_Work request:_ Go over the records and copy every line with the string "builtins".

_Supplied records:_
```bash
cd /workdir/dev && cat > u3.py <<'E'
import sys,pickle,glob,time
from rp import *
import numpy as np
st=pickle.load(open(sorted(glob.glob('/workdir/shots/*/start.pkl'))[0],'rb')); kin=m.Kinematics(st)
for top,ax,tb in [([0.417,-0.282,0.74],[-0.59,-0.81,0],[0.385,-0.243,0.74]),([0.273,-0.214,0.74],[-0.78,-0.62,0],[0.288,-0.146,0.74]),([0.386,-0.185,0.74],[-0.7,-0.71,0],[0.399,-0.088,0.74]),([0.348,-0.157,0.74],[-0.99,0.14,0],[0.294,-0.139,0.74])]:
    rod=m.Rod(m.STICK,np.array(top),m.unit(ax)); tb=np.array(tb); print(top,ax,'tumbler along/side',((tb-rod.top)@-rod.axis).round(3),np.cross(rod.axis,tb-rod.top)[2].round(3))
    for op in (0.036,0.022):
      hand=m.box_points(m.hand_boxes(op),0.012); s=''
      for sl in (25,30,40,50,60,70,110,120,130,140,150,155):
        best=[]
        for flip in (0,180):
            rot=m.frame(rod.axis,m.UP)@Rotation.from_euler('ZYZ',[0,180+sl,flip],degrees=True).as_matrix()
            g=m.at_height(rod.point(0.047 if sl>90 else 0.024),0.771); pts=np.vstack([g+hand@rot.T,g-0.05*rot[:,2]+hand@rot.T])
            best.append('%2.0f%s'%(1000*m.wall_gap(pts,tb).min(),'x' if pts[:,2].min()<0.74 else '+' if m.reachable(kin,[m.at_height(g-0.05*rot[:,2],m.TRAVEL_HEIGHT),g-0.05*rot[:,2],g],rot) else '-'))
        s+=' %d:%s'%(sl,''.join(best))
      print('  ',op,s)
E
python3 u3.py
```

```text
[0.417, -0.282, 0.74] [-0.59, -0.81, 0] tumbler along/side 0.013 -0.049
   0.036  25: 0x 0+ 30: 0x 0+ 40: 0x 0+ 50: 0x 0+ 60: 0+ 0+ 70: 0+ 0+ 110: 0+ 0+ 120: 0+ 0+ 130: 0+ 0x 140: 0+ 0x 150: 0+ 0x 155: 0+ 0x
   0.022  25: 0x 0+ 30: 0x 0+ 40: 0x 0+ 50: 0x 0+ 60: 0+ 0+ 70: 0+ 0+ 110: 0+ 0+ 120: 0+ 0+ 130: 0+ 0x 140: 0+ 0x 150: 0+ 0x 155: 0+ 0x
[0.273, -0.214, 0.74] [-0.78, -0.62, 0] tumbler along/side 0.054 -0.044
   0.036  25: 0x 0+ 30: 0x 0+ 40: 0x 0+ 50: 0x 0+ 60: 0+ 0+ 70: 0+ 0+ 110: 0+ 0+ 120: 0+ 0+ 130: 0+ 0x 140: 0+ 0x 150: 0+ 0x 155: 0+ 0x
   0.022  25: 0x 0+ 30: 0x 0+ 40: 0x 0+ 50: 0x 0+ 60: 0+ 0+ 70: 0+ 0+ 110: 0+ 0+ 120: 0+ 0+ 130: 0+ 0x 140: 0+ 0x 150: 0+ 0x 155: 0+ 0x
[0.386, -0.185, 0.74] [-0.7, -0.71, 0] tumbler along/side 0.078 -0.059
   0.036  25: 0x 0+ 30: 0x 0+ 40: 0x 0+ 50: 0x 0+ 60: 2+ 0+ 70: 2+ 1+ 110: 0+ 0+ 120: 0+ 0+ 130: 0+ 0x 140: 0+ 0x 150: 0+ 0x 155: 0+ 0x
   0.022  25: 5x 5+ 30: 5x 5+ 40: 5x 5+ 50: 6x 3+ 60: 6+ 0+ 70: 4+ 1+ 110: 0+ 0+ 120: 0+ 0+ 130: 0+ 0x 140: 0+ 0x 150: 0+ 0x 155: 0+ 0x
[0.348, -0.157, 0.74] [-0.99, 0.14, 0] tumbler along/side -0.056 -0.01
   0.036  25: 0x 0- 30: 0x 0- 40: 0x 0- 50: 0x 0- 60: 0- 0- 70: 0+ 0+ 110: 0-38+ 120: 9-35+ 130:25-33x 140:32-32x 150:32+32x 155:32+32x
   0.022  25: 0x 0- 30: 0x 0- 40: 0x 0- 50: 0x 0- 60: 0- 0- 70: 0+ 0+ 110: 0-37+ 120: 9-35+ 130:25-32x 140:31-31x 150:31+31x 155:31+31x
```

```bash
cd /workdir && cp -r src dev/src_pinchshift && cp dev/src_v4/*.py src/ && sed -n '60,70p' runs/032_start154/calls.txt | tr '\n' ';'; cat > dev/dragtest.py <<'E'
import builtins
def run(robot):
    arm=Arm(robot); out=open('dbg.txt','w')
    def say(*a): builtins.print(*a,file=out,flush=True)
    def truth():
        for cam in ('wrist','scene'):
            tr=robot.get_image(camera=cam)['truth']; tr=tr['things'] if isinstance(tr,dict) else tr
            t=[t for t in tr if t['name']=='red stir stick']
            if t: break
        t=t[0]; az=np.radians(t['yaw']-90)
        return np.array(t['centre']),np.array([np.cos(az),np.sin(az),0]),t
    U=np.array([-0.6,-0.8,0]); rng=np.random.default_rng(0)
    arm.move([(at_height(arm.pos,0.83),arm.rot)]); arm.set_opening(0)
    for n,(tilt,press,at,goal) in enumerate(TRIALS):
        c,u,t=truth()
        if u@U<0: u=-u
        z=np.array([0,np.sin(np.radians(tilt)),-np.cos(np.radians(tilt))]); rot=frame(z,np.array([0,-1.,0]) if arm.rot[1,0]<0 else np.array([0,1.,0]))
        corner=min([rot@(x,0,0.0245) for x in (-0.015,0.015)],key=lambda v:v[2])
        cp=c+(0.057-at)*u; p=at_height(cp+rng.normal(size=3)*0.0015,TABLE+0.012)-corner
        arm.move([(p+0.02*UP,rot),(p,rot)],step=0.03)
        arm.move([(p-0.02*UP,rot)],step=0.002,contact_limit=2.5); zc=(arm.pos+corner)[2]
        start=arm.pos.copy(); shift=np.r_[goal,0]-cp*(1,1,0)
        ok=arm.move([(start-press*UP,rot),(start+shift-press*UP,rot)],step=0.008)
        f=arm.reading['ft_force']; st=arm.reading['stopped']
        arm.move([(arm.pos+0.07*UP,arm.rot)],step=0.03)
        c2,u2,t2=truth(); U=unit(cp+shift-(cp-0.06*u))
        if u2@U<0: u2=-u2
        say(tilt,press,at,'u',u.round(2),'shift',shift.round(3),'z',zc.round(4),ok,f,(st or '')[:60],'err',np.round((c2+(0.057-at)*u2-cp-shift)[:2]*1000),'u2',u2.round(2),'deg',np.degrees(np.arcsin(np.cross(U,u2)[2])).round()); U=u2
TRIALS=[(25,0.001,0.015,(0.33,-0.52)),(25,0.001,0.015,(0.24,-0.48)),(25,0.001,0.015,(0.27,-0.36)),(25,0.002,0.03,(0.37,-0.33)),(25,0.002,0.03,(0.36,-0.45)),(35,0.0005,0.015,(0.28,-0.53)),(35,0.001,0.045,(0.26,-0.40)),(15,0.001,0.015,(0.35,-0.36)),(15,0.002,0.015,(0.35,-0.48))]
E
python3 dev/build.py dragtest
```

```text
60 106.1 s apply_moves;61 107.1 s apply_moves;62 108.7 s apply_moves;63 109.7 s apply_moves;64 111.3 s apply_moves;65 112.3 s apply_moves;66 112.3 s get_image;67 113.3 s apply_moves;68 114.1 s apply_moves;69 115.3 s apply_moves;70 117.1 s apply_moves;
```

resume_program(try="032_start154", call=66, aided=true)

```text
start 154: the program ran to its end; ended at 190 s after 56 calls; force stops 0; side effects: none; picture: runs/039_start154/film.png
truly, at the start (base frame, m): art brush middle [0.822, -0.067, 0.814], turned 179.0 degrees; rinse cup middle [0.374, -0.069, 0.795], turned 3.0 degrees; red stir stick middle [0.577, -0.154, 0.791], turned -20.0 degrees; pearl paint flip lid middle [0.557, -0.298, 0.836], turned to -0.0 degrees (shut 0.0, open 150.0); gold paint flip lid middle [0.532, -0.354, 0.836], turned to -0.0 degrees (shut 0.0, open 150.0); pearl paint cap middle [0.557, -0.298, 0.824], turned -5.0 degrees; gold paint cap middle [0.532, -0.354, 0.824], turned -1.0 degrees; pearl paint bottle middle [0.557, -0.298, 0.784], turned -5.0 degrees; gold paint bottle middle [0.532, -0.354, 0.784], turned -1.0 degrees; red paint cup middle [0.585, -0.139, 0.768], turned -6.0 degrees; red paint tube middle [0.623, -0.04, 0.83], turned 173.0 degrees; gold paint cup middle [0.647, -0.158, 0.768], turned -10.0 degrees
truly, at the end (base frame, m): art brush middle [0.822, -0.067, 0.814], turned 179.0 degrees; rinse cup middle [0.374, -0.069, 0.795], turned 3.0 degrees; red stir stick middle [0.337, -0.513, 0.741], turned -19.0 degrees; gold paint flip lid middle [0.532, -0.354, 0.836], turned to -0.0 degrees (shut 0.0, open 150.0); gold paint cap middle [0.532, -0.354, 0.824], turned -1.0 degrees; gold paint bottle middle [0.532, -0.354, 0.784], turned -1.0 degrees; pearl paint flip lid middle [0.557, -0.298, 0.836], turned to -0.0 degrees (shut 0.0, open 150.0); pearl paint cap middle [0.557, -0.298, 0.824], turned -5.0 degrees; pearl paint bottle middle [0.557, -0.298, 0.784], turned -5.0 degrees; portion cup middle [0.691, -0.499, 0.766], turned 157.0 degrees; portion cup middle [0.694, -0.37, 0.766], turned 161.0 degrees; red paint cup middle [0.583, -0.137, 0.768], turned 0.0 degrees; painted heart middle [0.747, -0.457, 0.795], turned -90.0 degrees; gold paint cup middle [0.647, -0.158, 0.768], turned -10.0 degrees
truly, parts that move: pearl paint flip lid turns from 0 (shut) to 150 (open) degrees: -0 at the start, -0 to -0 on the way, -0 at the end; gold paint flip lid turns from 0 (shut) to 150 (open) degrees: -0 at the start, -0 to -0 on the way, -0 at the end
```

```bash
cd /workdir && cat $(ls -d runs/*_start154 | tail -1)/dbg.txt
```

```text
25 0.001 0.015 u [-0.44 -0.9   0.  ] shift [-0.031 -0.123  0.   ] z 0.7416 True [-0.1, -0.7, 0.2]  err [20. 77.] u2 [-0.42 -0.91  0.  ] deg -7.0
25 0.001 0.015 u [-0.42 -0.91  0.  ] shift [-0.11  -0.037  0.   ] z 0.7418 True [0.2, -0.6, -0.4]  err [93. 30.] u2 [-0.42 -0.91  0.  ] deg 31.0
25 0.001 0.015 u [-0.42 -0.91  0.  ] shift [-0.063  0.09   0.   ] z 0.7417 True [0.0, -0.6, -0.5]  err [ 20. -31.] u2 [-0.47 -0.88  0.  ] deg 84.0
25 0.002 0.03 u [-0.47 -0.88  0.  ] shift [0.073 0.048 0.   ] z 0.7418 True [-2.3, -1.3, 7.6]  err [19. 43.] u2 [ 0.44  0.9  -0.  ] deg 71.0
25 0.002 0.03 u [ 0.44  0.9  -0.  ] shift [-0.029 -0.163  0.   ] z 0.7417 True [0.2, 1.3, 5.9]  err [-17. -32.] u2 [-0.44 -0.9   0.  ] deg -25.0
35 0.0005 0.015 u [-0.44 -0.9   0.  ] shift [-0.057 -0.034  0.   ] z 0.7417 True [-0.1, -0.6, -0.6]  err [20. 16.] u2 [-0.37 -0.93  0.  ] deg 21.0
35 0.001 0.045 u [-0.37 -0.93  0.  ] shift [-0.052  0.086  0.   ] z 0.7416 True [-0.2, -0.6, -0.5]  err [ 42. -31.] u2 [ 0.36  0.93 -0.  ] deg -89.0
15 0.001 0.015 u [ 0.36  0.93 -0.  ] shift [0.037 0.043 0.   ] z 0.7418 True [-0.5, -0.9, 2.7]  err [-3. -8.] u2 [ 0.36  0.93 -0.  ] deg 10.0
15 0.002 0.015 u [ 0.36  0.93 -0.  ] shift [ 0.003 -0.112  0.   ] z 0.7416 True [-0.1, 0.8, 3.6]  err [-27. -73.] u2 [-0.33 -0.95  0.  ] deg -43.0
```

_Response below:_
import builtins
    def say(*a): builtins.print(*a,file=out,flush=True)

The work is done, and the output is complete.